Maybe, maybe not. I've observed lots of dead code in my time developing, where inserting random instructions would have no impact whatsoever. Inserting random instructions into a give program may have negative side effects, it may not. But (without having read your reference, though I might, or the linked article here), most of the source and object code that exists is highly specified and functionally dense. These are the ways we code when we want something very optimized and not broadly adaptive. Essentially you could say that almost all of the code we are writing is rain man style code. Good at some few sets of things in specific conditions. I think it is possible that there will exist (although perhaps not written in the same way) code where less of the genome is lethal, and there is more "wiggle room" for code to expand and change as a system. The stillborn offspring we might encounter if todays systems were "genetically evolved" are the equivalent of disseminated haploid genetic material. I think the conditions for conception (if you'll ride with me on my beaten metaphor) are not so far off as you may think, even if they are very different in terms of compilation/process execution/parallelism. While much of the code we write still mirrors the serial logic we often apply in the sciences, it is neither a foregone conclusion that software will continue exclusively in that way, nor a lack of capabilities of modern infrastructure to achieve parallelism comparable to some biological systems.

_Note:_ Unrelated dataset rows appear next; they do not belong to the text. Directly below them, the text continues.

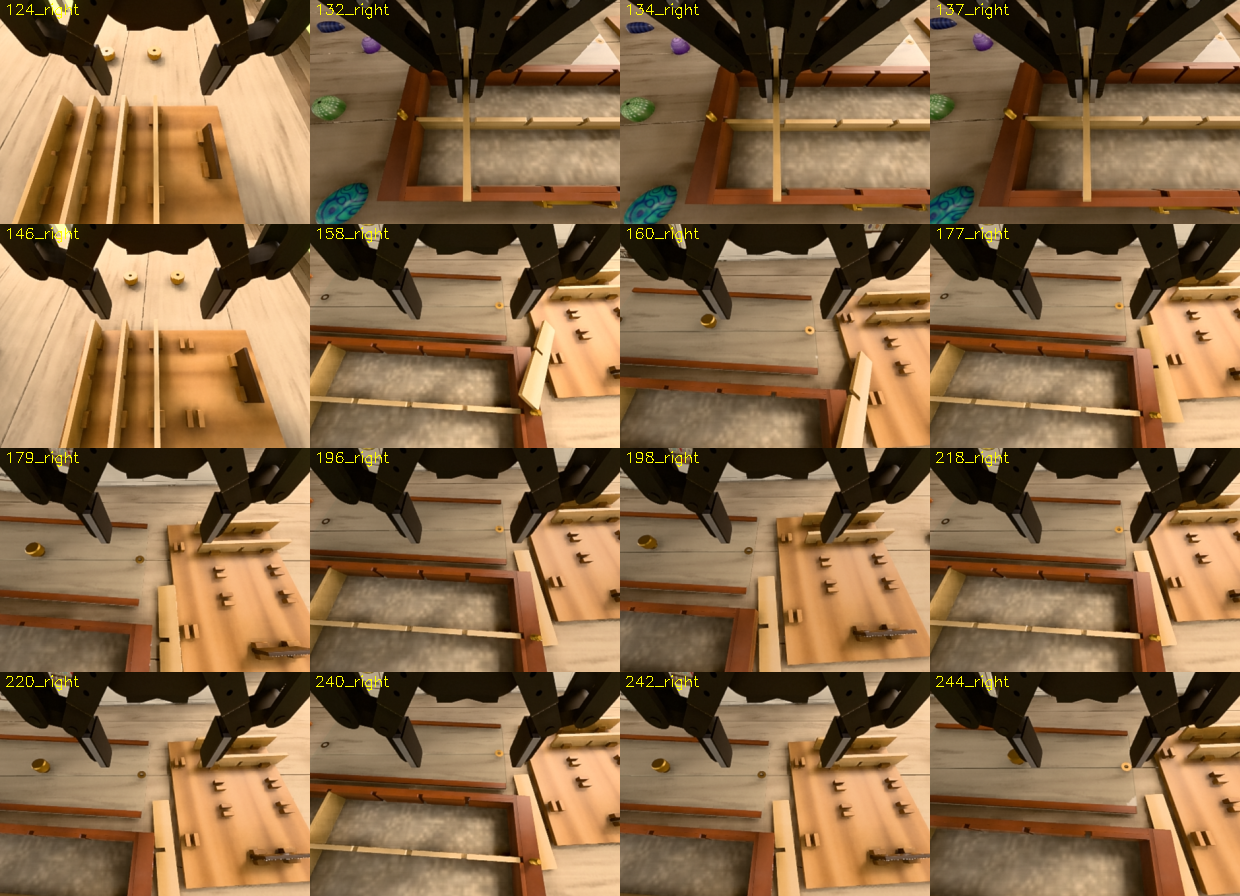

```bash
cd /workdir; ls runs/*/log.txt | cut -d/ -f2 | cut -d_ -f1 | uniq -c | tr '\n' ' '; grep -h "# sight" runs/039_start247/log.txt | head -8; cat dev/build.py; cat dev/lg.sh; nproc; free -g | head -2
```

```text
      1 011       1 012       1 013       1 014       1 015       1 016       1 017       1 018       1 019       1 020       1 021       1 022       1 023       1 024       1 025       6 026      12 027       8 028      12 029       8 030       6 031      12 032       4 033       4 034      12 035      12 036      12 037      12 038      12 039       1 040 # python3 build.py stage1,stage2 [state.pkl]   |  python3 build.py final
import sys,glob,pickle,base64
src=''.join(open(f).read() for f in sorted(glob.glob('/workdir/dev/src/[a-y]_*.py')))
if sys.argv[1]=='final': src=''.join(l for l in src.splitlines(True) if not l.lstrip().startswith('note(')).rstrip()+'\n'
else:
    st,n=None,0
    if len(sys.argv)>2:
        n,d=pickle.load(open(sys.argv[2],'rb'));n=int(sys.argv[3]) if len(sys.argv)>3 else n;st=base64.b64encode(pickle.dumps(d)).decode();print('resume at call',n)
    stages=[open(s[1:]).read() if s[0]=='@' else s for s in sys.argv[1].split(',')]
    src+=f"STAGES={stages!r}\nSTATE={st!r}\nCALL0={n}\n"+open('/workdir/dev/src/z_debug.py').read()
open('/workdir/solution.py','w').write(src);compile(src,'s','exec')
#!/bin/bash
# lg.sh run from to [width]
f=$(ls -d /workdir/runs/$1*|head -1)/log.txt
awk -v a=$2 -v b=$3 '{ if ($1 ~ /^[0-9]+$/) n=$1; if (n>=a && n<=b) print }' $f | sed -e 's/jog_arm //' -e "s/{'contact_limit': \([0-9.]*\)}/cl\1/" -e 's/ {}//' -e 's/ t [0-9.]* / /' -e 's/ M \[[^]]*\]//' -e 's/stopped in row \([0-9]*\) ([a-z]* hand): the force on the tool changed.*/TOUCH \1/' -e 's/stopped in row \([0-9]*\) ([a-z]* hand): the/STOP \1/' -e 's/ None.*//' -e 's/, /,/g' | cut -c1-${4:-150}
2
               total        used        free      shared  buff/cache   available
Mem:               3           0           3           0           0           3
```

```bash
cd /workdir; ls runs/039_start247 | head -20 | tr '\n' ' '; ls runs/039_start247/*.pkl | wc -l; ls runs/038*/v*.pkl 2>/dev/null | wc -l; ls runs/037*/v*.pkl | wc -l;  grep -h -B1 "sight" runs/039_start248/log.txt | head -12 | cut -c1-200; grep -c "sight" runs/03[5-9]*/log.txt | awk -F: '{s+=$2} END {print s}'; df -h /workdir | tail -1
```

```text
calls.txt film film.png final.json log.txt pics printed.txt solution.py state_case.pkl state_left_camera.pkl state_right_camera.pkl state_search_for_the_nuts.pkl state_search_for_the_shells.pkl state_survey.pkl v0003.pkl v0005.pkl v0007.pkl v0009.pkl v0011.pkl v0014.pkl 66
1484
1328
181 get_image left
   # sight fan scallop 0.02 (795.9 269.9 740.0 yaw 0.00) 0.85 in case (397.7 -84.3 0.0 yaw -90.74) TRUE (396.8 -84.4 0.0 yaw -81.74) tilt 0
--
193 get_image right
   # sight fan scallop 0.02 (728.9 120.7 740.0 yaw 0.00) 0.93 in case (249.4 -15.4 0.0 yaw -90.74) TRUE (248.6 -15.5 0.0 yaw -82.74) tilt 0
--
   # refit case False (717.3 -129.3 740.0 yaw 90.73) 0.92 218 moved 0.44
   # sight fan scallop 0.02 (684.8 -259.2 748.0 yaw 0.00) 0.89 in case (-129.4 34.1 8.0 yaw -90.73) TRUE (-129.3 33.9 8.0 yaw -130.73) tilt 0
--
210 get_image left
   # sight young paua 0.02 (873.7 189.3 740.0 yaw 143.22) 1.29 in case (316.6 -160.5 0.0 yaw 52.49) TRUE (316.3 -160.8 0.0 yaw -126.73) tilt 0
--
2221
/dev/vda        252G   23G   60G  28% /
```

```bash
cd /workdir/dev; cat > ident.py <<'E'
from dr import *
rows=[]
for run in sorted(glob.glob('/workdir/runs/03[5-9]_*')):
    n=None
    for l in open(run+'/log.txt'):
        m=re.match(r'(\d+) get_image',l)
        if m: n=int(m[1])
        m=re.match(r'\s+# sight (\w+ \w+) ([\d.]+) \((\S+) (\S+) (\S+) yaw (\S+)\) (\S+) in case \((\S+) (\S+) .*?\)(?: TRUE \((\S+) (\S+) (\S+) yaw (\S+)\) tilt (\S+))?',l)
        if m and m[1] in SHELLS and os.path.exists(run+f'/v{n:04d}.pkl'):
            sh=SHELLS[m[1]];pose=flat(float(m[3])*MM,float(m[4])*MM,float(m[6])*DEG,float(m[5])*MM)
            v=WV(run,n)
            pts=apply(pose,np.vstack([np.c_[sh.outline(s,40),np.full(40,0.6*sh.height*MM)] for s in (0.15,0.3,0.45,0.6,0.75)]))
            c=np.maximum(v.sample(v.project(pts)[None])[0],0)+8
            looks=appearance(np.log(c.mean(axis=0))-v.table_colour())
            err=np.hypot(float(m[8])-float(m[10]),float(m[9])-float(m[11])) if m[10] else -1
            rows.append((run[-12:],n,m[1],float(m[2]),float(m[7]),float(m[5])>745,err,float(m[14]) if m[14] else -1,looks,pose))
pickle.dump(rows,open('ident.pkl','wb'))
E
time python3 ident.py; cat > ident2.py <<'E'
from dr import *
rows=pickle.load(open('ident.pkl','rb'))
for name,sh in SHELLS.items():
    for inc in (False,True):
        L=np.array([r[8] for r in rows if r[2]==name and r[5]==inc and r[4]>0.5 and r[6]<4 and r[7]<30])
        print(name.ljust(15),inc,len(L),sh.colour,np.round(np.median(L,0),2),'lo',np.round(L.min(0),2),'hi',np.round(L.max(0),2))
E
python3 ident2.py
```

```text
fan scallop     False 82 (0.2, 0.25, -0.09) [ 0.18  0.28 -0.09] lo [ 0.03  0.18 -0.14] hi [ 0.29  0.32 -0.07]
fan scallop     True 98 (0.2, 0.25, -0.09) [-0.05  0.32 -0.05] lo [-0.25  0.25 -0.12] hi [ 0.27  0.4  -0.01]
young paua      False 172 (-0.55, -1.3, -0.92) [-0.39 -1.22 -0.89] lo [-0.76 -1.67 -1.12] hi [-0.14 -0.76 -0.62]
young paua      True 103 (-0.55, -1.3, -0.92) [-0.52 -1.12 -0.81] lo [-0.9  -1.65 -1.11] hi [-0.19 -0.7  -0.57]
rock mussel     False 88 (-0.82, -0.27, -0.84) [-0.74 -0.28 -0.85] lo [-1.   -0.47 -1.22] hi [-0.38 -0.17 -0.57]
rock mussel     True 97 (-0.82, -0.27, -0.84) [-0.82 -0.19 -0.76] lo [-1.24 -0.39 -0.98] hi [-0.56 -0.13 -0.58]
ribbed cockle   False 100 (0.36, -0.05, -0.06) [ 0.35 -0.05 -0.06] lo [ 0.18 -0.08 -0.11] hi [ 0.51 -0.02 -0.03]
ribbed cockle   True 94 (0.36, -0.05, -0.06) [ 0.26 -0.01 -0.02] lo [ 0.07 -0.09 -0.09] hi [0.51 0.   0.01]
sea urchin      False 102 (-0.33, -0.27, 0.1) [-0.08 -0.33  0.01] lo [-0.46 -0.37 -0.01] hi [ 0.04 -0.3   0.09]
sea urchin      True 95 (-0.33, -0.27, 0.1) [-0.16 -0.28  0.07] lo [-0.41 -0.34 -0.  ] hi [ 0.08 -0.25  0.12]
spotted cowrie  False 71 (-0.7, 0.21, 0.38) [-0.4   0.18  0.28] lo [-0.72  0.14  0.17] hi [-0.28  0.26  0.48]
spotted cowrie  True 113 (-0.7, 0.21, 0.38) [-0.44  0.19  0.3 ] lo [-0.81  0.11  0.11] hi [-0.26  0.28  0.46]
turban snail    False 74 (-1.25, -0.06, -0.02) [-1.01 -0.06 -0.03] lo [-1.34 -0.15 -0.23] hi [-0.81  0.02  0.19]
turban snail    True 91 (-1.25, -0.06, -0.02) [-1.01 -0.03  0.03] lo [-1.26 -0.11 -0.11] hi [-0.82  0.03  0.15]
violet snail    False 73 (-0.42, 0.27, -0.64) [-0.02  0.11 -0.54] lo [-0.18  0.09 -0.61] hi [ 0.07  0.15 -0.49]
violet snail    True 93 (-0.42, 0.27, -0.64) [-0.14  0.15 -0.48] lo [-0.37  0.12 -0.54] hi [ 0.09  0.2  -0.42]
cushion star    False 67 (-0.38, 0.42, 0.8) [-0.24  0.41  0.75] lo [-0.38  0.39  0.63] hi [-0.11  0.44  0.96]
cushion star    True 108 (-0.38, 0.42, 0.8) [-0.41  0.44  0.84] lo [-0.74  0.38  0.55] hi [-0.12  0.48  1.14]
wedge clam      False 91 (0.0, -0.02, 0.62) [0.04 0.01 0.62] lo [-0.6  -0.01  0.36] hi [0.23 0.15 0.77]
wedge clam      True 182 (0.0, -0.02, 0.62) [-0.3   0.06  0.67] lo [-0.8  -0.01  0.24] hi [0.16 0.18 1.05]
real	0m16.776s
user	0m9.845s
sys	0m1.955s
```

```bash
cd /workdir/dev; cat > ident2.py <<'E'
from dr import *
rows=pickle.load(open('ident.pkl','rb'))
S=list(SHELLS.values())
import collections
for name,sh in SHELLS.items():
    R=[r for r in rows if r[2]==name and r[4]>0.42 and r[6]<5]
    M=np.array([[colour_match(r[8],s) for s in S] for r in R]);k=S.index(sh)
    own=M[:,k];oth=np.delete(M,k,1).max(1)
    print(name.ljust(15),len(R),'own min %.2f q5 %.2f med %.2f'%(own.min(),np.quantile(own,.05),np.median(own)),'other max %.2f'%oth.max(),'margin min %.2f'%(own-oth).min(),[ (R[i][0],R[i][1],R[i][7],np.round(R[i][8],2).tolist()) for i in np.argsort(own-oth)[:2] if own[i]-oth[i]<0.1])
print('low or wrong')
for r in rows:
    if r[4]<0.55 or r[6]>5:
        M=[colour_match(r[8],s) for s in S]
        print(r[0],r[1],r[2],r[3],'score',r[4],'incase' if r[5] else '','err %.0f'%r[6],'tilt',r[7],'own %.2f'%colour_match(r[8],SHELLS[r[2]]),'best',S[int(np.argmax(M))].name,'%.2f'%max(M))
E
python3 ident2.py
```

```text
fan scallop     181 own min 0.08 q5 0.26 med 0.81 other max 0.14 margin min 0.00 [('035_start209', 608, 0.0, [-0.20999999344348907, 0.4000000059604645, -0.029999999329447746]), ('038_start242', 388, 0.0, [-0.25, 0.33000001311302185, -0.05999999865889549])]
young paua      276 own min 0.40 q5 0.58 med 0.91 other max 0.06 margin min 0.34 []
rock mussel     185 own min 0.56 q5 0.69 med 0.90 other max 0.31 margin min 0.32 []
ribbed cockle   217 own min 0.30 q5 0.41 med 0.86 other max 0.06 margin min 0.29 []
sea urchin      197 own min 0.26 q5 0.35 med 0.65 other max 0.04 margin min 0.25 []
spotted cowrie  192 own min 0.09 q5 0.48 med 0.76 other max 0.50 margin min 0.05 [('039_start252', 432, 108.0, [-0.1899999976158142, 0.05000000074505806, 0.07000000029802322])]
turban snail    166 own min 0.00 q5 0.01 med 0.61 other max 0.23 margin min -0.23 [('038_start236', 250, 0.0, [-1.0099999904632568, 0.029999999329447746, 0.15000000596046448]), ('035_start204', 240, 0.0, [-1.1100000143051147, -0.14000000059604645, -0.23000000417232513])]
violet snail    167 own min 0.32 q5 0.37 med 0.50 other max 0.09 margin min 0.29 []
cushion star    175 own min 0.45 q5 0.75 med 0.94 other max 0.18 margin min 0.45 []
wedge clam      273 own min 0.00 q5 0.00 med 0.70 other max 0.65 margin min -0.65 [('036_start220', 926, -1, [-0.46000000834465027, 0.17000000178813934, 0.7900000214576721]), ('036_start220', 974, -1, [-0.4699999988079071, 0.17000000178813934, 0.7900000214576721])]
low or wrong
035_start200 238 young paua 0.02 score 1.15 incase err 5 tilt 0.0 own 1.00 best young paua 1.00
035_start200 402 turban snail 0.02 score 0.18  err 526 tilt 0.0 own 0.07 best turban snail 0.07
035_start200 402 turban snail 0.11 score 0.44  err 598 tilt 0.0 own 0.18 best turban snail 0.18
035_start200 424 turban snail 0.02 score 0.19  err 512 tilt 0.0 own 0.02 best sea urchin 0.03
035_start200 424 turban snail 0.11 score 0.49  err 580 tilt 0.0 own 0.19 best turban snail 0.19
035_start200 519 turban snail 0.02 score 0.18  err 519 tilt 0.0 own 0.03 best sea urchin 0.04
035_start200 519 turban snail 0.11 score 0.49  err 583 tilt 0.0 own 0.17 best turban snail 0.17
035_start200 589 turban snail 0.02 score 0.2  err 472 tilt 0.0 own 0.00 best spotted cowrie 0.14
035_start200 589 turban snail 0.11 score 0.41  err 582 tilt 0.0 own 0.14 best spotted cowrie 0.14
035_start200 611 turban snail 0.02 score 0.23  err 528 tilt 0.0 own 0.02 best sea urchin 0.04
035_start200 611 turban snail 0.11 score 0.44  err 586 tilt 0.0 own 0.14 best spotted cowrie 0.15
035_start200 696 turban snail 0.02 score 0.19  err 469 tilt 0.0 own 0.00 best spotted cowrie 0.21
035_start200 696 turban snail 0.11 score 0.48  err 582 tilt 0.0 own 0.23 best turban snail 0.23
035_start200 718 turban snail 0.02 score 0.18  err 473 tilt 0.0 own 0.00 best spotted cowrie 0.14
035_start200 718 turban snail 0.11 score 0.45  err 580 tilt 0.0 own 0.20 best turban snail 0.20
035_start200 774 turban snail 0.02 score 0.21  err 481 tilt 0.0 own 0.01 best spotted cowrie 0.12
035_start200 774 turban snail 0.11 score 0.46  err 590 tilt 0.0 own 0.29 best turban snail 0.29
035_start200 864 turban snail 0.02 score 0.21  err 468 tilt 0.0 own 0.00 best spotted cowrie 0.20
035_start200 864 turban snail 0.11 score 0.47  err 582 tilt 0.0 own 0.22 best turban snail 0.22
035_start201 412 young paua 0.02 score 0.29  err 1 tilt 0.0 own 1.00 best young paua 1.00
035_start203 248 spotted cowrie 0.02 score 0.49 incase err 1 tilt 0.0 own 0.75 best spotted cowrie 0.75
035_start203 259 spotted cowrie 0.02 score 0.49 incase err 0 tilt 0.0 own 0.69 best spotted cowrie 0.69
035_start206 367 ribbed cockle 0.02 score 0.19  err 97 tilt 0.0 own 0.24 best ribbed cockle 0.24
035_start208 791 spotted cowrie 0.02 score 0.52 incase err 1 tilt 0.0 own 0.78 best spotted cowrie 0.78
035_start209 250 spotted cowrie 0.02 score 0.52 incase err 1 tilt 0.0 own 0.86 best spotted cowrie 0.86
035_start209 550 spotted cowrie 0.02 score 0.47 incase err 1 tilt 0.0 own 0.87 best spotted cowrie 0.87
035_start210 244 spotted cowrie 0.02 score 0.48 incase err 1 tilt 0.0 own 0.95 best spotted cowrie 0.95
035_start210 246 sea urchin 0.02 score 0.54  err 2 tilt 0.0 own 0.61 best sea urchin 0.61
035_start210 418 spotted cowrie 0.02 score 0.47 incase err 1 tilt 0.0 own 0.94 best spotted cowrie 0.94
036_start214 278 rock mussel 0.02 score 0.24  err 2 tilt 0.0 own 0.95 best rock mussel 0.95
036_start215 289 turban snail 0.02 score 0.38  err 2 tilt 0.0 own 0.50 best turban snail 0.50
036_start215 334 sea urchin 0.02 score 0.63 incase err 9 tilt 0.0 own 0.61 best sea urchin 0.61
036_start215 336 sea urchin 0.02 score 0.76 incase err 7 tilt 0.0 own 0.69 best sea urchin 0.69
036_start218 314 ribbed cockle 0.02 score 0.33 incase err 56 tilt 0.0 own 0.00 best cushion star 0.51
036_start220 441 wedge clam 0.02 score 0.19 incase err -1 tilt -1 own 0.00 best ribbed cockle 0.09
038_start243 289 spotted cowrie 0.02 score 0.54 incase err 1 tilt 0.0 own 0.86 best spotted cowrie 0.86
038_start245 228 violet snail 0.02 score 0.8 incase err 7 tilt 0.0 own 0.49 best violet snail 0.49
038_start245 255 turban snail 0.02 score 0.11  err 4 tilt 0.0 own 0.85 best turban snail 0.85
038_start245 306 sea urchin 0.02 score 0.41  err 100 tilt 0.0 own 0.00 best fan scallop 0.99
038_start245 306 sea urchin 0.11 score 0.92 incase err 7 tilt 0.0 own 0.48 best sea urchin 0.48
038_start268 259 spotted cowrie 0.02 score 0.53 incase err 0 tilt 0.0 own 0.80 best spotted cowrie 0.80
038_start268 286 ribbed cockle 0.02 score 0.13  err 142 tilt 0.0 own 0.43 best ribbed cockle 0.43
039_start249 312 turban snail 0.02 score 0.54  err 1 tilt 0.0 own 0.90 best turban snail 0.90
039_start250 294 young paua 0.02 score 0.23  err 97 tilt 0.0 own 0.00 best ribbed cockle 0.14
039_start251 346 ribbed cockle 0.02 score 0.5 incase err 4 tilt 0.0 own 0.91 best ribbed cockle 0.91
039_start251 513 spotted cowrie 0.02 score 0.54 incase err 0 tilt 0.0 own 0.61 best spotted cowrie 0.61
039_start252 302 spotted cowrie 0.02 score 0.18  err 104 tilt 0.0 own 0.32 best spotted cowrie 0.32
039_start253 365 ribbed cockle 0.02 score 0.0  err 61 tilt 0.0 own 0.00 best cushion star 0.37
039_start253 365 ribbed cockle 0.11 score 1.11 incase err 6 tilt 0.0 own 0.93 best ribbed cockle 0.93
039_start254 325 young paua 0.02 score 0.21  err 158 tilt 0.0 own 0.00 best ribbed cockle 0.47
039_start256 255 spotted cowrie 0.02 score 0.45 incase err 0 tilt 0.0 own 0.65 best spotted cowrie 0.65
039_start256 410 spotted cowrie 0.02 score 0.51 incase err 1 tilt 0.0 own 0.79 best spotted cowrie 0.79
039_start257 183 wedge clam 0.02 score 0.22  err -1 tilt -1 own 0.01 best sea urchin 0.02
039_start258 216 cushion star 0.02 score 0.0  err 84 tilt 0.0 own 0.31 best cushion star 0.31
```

The novel "StarFish" by Peter Watts (and it's sequel) plays with this notion a bit actually.
As much as I enjoy fictional, armchair partial-cosmology, this evolution-based explanation of every aspect of humans - intelligence, social behaviour etc, is just so unimaginative. Couldn't evolution itself evolve to a point where it diverges from the conventional structures held to compose evolution?

Besides, if self evolved as a response to cheating, we must explain cheating outside of the concept of self. Why would you cheat if you are not separate as an individual?

"Couldn't evolution itself evolve to a point where it diverges from the conventional structures held to compose evolution?"

In theory, that's what intelligence/civilization is doing isn't it? We're replacing one optimization process (natural selection/mutation/etc) with a new one (forethought/planning/etc). When we talk about genetic engineering, or AI, or anything like that, we're talking about replacing evolution with intelligent design. We're evolution++.